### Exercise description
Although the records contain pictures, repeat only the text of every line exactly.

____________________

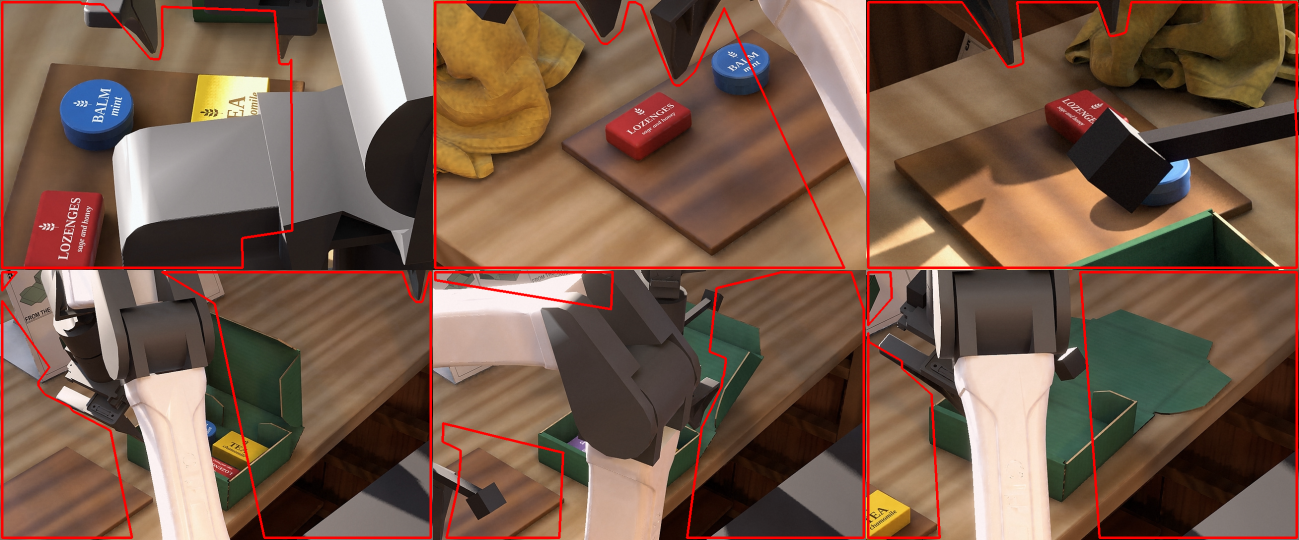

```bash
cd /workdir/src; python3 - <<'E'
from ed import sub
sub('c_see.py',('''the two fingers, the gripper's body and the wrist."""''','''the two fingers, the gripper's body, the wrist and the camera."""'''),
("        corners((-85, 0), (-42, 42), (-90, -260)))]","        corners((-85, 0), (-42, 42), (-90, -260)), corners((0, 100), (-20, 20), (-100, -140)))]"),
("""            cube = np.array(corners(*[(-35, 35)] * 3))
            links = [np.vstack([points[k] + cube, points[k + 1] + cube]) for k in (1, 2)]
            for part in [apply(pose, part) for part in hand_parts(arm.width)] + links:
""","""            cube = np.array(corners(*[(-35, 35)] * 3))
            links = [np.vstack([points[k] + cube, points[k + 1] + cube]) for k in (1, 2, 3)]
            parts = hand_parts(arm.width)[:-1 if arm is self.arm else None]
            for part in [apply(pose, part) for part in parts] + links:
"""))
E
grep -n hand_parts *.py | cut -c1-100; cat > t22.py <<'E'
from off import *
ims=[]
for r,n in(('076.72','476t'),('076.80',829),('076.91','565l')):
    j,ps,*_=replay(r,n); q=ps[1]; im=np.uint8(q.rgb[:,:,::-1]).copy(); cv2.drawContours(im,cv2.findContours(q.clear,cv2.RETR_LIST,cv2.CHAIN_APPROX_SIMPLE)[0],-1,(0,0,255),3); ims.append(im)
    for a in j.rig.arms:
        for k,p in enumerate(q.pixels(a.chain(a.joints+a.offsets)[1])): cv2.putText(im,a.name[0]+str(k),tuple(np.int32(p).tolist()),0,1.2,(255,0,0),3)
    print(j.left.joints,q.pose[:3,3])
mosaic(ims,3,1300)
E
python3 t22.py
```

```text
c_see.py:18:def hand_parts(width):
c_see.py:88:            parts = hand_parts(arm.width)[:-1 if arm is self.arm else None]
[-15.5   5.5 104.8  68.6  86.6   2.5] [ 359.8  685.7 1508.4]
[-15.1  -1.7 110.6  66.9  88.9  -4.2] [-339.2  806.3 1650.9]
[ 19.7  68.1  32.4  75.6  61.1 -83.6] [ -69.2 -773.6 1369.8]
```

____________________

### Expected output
```bash
cd /workdir/src; python3 - <<'E'
from ed import sub
sub('c_see.py',('''the two fingers, the gripper's body and the wrist."""''','''the two fingers, the gripper's body, the wrist and the camera."""'''),
("        corners((-85, 0), (-42, 42), (-90, -260)))]","        corners((-85, 0), (-42, 42), (-90, -260)), corners((0, 100), (-20, 20), (-100, -140)))]"),
("""            cube = np.array(corners(*[(-35, 35)] * 3))
            links = [np.vstack([points[k] + cube, points[k + 1] + cube]) for k in (1, 2)]
            for part in [apply(pose, part) for part in hand_parts(arm.width)] + links:
""","""            cube = np.array(corners(*[(-35, 35)] * 3))
            links = [np.vstack([points[k] + cube, points[k + 1] + cube]) for k in (1, 2, 3)]
            parts = hand_parts(arm.width)[:-1 if arm is self.arm else None]
            for part in [apply(pose, part) for part in parts] + links:
"""))
E
grep -n hand_parts *.py | cut -c1-100; cat > t22.py <<'E'
from off import *
ims=[]
for r,n in(('076.72','476t'),('076.80',829),('076.91','565l')):
    j,ps,*_=replay(r,n); q=ps[1]; im=np.uint8(q.rgb[:,:,::-1]).copy(); cv2.drawContours(im,cv2.findContours(q.clear,cv2.RETR_LIST,cv2.CHAIN_APPROX_SIMPLE)[0],-1,(0,0,255),3); ims.append(im)
    for a in j.rig.arms:
        for k,p in enumerate(q.pixels(a.chain(a.joints+a.offsets)[1])): cv2.putText(im,a.name[0]+str(k),tuple(np.int32(p).tolist()),0,1.2,(255,0,0),3)
    print(j.left.joints,q.pose[:3,3])
mosaic(ims,3,1300)
E
python3 t22.py
```

```text
c_see.py:18:def hand_parts(width):
c_see.py:88:            parts = hand_parts(arm.width)[:-1 if arm is self.arm else None]
[-15.5   5.5 104.8  68.6  86.6   2.5] [ 359.8  685.7 1508.4]
[-15.1  -1.7 110.6  66.9  88.9  -4.2] [-339.2  806.3 1650.9]
[ 19.7  68.1  32.4  75.6  61.1 -83.6] [ -69.2 -773.6 1369.8]
```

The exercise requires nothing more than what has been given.